钱理华
(苏州市工业园区唯亭社区卫生服务中心 江苏 苏州 215121)
脑梗死是因为脑血供不足使得脑组织血氧缺失所致,该病发病急,主观症状以头晕、恶心、眩晕、头痛为主,有些患者肢体偏瘫,可发病于任一年龄阶段,致死率较高,严重影响着患者的生命安全[1]。临床治疗脑梗死通常以溶栓、抗凝、脑保护剂以及抗血小板聚集治疗,比如阿斯匹林、硫酸氢氯吡格雷等。为探索最佳治疗方案,本文特此对80例脑梗死患者进行了对照分析,现作如下报道:
本文80例脑梗死患者收治于2014年1月-2018年12月。通过电脑随机法,将之分为两组,即常规组、研究组各40例。研究组包括23例男性和17例女性,年龄58~79岁,平均(68.3±4.1)岁;常规组包括24例男性和16例女性,年龄57~80岁,平均(67.6±3.7)岁。两组临床资料P>0.05,均衡一致,可对比探讨。
常规组40例予以阿斯匹林治疗,即:口服阿斯匹林,0.1g/次,1次/d,治疗4周。
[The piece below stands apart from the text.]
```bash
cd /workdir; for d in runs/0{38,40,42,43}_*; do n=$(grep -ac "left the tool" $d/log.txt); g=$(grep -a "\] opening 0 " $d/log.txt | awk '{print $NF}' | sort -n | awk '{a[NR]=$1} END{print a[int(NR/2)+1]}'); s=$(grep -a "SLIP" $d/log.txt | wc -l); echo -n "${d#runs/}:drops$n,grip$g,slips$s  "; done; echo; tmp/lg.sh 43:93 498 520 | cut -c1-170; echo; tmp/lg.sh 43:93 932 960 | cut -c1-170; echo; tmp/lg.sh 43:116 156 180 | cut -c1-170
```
研究组40例予以阿斯匹林+硫酸氢氯吡格雷,即:口服硫酸氢氯吡格雷片,75mg/次,1次/d。阿斯匹林同常规组治疗4周。
采用神经功能缺损评分(NIHSS)评分,评估患者神经功能恢复情况,分值越低,神经功能恢复越好;同时根据NIHSS评分改善情况,评定患者临床效果,即NIHSS评分降低50%以上,为显效;NIHSS评分降低20%~50%,为有效;NIHSS评分降低<20%,为无效。总体效果为显效+有效的病例数占总病例数的百分比。同时观察两组患者有无黑便、眩晕、恶心等不良反应。
数据采用SPSS20.0统计软件进行统计分析,计数资料采用率(%)表示,进行χ2检验,计量资料采用(±s)表示,进行t检验,P<0.05为差异具有统计学意义。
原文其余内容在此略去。